The Women’s Media Center






About The Women’s Media Center


click for the web site: www.womensmediacenter.com

The Women’s Media Center makes women visible and powerful in the media. Led by our president, the Emmy-winning journalist, writer, and producer Carol Jenkins, the WMC works with the media to ensure that women’s stories are told and women’s voices are heard. We do this in three ways: through our media advocacy campaigns; by creating our own media; and by training women to participate directly in media. We are directly engaged with the media at all levels to ensure that a diverse group of women is present in newsrooms, on air, in print and online, as sources and subjects.

The Women’s Media Center was founded in 2005 as a non-profit progressive women’s media organization by writers/activists Jane Fonda, Robin Morgan, and Gloria Steinem.

Why Is It Important?
Simply put, there is a crisis of representation in the media. We live in a racially and ethnically diverse nation which is 51% female, but the news media itself remains staggeringly limited to a single demographic. While women hold less than 3% of decision-making “clout” positions in media, they also earned only 25% of all new media jobs created from 1990 -2005, despite constituting 65% of all undergraduate and graduate journalism and mass communications students.

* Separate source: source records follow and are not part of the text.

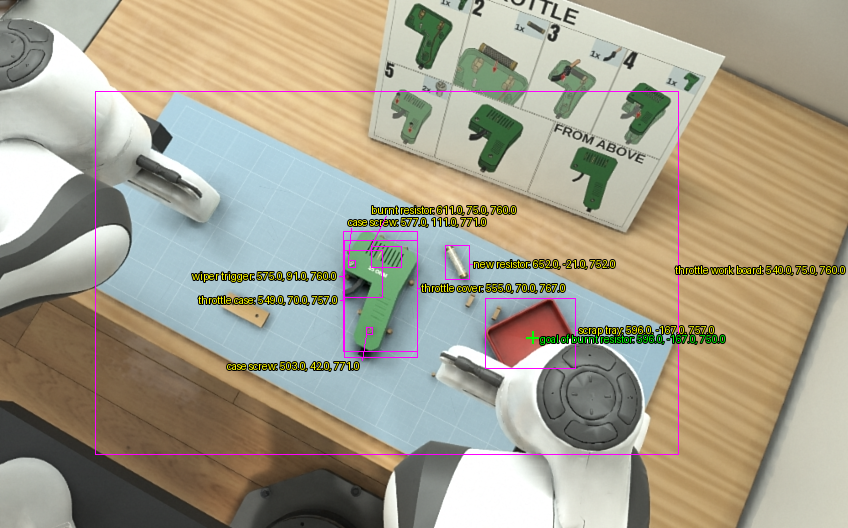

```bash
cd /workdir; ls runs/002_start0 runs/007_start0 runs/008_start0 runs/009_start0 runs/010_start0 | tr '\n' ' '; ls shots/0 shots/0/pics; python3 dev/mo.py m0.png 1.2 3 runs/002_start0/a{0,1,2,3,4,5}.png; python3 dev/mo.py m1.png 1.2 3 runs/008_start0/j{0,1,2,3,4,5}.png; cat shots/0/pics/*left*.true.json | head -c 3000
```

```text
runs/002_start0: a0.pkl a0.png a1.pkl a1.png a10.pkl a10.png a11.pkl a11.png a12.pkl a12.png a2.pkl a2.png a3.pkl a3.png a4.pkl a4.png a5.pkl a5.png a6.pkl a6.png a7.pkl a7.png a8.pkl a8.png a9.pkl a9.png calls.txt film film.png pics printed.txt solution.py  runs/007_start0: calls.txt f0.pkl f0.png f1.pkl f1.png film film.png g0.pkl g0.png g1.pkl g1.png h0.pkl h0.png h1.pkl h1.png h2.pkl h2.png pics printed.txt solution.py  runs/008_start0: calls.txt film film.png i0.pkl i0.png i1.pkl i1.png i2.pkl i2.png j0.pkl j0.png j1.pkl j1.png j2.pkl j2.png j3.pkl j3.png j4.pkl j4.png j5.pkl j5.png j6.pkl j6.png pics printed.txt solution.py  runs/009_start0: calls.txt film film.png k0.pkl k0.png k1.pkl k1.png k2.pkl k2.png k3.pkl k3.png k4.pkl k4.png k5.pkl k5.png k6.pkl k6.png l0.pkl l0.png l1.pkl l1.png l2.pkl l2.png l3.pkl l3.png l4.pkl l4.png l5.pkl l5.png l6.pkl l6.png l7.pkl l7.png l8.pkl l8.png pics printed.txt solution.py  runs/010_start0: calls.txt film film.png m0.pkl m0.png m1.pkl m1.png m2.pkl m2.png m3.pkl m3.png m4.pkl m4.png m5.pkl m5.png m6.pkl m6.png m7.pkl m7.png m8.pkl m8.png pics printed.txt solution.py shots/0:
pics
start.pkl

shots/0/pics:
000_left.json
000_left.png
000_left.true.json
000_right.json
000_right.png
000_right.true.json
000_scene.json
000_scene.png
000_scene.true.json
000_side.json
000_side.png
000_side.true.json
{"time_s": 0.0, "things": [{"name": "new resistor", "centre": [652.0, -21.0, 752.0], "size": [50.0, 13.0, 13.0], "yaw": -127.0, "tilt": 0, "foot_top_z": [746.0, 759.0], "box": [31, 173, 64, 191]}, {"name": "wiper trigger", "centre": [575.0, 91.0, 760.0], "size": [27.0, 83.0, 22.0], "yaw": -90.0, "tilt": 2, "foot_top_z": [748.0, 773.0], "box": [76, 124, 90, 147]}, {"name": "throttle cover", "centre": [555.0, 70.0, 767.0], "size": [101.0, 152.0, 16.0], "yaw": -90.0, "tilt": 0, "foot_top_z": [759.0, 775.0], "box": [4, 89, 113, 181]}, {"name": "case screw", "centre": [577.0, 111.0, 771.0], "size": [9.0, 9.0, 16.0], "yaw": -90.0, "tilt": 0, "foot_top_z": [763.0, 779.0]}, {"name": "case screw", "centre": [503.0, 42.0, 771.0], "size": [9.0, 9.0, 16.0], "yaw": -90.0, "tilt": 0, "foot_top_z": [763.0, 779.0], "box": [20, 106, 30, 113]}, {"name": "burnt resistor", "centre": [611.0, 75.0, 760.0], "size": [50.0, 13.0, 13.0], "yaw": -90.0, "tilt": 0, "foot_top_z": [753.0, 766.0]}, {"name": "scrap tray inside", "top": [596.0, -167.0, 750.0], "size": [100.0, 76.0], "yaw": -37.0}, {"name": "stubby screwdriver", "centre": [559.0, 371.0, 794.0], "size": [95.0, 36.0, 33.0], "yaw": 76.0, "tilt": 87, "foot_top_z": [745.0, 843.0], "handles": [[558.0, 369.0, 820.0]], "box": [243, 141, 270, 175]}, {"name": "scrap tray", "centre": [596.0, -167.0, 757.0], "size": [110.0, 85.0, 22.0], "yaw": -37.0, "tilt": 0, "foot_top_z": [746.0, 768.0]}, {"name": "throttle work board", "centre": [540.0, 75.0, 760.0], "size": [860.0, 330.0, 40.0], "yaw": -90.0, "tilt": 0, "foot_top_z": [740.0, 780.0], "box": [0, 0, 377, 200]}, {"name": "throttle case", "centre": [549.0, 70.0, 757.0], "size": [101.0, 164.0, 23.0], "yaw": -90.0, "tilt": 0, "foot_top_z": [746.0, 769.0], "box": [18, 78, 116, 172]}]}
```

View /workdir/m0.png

The media should reflect the reality of our lives and can also help to determine the political policies and elections that shape our lives. The underrepresentation of women and people of color is at its most acute on the influential Sunday morning political talk shows where male guests outnumber female guests four to one, and white guests outnumber guests who are people of color by seven to one. Our work in diversifying the media landscape is critical to the health of our culture and democracy.

Media Advocacy
The Women’s Media Center convenes panels, issues reports, organizes grassroots campaigns, and meets behind the scenes with members of the media to address issues of women’s representation and general diversity. Our video documenting sexism in the primary election, “Sexism Sells But We’re Not Buying It,” garnered national attention, spawned a petition campaign, and received hundreds of thousands of hits on You Tube. Our 2008 panels, “From Soundbites to Solutions,” brought together top journalists like Christiane Amanpour, Juan Gonzalez, Michel Martin, Rebecca Traister and others in New York and at the Democratic National Convention. We also produced a report from these panels’ findings; “Bias, Punditry, and the Press.” Through our “Show Me The Women” campaign, we were active in critiquing and engaging with the Presidential debates. The WMC is conducting an ongoing effort to push for more diverse, inclusive moderation and format in the next electoral cycle, so that we can all enjoy a real exchange of ideas from journalists who should represent us all. For more detailed information on any of these or to learn about our other media advocacy work, check our Programs page.

Creating Our Own Media
Each week, The Women’s Media Center publishes 2-3 pieces of original writing and journalism on our website. These pieces “tell the untold story” through reporting, first-person narratives, and analysis of existing news trends. The WMC invites women to write for us. For more information, please email [email protected]. We also produce a “Daily News Brief,” an aggregate of the day’s top news stories on women and media. To subscribe to our communications, which include WMC Exclusives, the Daily News Brief, and our newsletter, click here.

Media Training
The Progressive Women’s Voices program provides media training and support for progressive women so they can develop robust media strategies that have greater impact. Now in its second year, the WMC’s Progressive Women’s Voices program has launched an incredible group of women sources, experts, authors and commentators. The WMC provides its PWV classes with training and practice in broadcast, radio, print, blogging, writing, and more. Most importantly, we train women to craft and articulate their own messages in any media environment. With our training and support, in 2008 our PWV women appeared in The Washington Post, The New York Times, Elle, New York, USA Today, Forbes, Variety, Mother Jones, The Wall Street Journal, Slate, Salon, The Huffington Post, The New Republic, the Los Angeles Times, on the Associated Press and Reuters wires, on “Good Morning America,” CNN, MSNBC, CBS Nightly News, Fox News, ABC News, CNBC, The Tyra Banks Show, PBS’s “To The Contrary,” Bill Moyers, on numerous NPR shows, and in hundreds of other significant media outlets.

Join Us
Through our website, programs, and events, The Women’s Media Center is building a strong, dynamic community of women to speak up and change the face of the media. We can’t have a democracy without a fully participatory media – until everyone is at the table, the discussion is incomplete. Please consider subscribing to our communications or donating to help us continue to make women more visible and powerful in the media.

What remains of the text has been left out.